Research led by Professor Gordon Xu of the Australian Institute for Bioengineering and Nanotechnology (AIBN) has shown that clay nanoparticles can significantly boost immune responses as vaccine adjuvants.
The findings, recently published in the journal Small (2018, 14: e1704465), suggest that these nanoparticles could be used in the development of more effective, longer lasting vaccines.
Vaccines work by presenting the immune system with an inactive version of a virus, bacterium or other pathogen so that the immune system will recognize the invader and mount a swift response should it ever encounter the real thing.
By using an inactive version of the pathogen, or even just a few key pieces of it, a vaccine trains the immune system without actually causing the disease itself.
Unfortunately though, vaccines — including purified proteins and genes — are not able to generate a strong immune response on their own to ensure robust, long-lasting immune memory.
To compensate for this, many vaccines incorporate molecules or composites called adjuvants, which enhance the immune responses and prolong the vaccination effect.
Primarily, adjuvants accomplish this by creating a local inflammatory response, which attracts immune cells to the site of vaccination, enabling more immune cells to come into contact with the vaccine.
Most vaccine formulations now contain adjuvants, and many commercial adjuvants can produce strong reactions in order to stimulate the desired immune response, but these immune responses might end up a bit lopsided. For example, you might get a good humoral immune response, where plenty of antibodies are produced, but fail to also generate a strong cellular immune response, which is needed for long lasting immune cell memory. Ideally you want both.

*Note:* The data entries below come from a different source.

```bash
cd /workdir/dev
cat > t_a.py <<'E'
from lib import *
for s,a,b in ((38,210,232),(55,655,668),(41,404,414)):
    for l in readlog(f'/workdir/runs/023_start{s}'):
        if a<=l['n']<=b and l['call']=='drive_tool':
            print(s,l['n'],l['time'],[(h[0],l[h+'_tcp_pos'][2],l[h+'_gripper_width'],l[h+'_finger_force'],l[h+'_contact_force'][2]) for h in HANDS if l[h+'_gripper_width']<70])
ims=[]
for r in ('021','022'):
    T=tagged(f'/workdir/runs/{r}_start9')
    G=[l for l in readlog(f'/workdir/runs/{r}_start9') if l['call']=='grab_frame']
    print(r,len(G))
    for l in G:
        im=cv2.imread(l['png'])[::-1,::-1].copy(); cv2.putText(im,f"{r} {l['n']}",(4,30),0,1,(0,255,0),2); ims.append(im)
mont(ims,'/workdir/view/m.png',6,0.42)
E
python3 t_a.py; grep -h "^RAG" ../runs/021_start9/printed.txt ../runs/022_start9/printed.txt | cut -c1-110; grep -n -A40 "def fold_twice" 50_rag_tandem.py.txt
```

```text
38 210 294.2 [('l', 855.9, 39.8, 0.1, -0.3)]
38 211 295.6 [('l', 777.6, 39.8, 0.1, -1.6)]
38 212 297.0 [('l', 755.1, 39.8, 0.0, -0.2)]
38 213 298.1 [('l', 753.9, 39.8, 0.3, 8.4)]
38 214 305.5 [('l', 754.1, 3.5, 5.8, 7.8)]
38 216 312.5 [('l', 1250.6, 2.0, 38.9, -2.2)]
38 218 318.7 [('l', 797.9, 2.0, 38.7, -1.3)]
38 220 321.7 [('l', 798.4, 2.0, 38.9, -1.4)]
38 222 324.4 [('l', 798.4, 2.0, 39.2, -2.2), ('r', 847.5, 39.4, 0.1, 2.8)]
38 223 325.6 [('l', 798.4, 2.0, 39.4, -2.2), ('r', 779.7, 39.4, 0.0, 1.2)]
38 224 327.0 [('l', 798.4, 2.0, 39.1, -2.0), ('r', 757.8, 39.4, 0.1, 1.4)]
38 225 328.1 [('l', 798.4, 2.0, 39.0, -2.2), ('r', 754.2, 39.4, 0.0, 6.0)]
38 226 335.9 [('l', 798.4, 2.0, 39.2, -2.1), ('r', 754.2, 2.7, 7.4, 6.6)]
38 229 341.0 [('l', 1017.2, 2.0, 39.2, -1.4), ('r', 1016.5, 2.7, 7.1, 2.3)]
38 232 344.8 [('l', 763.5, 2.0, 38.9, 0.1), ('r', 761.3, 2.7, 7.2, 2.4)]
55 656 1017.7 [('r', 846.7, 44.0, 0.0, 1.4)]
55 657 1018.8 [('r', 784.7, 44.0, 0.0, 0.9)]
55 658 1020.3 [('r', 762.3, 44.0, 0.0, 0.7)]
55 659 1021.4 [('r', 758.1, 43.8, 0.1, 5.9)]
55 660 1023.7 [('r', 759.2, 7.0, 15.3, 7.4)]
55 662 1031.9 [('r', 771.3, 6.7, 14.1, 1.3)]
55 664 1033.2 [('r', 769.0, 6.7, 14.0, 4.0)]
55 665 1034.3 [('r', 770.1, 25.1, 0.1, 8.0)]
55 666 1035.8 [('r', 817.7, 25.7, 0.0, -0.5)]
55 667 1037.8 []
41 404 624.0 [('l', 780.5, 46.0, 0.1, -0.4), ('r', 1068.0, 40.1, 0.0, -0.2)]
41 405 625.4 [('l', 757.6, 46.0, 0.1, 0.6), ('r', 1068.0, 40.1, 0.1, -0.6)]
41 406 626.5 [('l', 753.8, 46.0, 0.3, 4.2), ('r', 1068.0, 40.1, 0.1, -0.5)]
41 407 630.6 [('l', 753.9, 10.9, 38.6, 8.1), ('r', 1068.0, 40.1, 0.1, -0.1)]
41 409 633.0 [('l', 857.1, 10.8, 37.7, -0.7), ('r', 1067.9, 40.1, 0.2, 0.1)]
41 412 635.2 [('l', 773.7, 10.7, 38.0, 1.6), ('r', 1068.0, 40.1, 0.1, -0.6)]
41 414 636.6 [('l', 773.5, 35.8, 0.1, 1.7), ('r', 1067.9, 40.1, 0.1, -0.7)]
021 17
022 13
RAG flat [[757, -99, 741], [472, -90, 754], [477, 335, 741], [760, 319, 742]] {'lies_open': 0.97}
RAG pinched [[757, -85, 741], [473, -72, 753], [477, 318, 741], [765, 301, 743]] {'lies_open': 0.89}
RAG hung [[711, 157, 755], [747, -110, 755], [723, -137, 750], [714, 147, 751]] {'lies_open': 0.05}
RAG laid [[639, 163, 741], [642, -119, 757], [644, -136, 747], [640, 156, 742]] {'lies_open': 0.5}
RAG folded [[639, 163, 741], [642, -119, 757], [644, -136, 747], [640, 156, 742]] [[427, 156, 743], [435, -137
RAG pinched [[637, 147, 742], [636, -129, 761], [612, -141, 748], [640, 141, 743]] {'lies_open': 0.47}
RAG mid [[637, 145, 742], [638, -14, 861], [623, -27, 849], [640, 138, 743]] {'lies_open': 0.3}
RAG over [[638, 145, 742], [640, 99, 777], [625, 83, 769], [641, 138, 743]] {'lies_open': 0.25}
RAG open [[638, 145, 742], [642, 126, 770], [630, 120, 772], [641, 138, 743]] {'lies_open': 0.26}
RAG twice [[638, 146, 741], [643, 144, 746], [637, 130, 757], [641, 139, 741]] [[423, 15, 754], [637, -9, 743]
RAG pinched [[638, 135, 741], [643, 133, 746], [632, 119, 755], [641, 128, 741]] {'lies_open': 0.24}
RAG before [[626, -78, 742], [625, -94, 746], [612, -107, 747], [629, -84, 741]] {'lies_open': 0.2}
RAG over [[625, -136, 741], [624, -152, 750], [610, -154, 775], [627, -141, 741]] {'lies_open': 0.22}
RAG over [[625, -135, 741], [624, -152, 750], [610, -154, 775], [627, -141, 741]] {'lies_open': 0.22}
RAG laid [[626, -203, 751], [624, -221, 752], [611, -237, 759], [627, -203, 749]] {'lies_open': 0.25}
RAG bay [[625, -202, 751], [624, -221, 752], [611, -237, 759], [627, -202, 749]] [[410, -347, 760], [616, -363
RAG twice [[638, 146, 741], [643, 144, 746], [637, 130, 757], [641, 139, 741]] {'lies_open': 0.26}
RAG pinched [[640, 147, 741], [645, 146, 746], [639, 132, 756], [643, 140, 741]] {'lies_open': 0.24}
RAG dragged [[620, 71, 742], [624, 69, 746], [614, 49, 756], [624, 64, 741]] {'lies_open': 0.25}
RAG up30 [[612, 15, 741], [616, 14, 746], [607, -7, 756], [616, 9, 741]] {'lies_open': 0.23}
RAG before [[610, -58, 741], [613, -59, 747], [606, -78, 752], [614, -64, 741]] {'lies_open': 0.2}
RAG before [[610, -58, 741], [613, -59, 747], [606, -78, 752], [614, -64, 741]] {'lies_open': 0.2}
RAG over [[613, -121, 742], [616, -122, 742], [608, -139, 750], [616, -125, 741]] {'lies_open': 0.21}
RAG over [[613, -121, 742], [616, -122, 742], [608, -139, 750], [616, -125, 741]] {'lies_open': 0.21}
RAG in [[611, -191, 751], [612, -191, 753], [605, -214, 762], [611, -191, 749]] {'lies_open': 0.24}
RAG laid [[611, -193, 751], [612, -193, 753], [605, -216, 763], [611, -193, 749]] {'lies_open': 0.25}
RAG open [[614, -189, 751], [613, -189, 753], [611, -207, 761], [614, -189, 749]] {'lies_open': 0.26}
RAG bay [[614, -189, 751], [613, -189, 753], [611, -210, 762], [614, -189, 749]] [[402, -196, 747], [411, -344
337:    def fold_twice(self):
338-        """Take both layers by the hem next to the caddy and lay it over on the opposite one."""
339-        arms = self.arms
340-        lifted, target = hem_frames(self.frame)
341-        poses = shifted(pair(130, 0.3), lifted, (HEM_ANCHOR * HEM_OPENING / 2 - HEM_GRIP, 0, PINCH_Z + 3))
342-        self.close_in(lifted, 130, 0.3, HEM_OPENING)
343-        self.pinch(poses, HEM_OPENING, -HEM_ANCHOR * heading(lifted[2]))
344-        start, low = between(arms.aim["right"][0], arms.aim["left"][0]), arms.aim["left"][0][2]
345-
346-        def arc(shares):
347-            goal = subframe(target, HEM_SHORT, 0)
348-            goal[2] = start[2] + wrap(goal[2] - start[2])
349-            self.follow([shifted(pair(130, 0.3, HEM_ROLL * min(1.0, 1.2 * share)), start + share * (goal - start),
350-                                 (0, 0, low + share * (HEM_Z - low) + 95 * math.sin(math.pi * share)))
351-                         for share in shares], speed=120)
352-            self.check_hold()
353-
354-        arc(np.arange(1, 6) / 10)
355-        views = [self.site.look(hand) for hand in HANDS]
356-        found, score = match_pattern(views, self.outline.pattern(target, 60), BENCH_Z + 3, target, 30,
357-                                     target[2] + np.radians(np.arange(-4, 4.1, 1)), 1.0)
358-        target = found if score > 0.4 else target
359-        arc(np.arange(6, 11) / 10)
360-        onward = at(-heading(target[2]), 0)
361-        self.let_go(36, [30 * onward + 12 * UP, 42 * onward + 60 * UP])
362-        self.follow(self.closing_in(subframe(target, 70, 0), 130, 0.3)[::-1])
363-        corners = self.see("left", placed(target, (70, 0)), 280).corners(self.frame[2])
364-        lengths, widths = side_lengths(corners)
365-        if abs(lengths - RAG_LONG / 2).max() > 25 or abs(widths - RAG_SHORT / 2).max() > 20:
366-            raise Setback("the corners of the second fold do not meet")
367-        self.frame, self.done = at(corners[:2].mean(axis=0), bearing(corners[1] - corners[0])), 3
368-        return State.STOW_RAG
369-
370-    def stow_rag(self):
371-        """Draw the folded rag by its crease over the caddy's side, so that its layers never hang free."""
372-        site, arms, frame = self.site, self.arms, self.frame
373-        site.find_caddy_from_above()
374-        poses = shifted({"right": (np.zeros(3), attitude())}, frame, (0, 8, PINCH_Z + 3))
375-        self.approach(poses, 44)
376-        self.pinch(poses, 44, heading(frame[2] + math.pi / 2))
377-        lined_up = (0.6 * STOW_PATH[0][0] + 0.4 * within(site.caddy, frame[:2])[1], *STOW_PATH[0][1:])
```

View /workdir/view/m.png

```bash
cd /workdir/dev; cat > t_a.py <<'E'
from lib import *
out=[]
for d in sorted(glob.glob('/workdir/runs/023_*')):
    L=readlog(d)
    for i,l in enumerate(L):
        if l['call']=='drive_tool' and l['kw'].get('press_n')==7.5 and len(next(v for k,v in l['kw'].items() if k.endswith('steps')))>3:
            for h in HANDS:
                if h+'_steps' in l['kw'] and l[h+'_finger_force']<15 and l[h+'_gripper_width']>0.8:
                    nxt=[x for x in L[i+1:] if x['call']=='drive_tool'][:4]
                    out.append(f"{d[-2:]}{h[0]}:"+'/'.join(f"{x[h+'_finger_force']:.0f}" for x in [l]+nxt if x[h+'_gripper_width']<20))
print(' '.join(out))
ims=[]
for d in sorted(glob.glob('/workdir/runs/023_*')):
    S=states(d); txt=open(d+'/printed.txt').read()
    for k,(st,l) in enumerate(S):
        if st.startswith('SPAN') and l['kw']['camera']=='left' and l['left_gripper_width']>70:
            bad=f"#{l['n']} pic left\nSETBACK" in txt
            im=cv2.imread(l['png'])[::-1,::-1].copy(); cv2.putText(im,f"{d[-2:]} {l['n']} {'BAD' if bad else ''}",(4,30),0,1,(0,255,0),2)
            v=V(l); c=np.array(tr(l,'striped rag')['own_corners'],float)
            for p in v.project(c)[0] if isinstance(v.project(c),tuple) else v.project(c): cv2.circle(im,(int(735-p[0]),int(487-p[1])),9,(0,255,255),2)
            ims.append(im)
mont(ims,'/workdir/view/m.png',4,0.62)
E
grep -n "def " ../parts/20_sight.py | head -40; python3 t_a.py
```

The most widely used adjuvant, alum (aluminium hydroxide phosphate/sulfate) has a good safety profile and a strong humoral immune response, but it is non-biodegradable and can persist in the body for more than a year, without promoting a strong cellular immune response that is required against bacterial infection.
There is a need for the development of easily cleared, biodegradable adjuvants that can stimulate long term humoral and cellular immune responses, without triggering unwanted side-effects.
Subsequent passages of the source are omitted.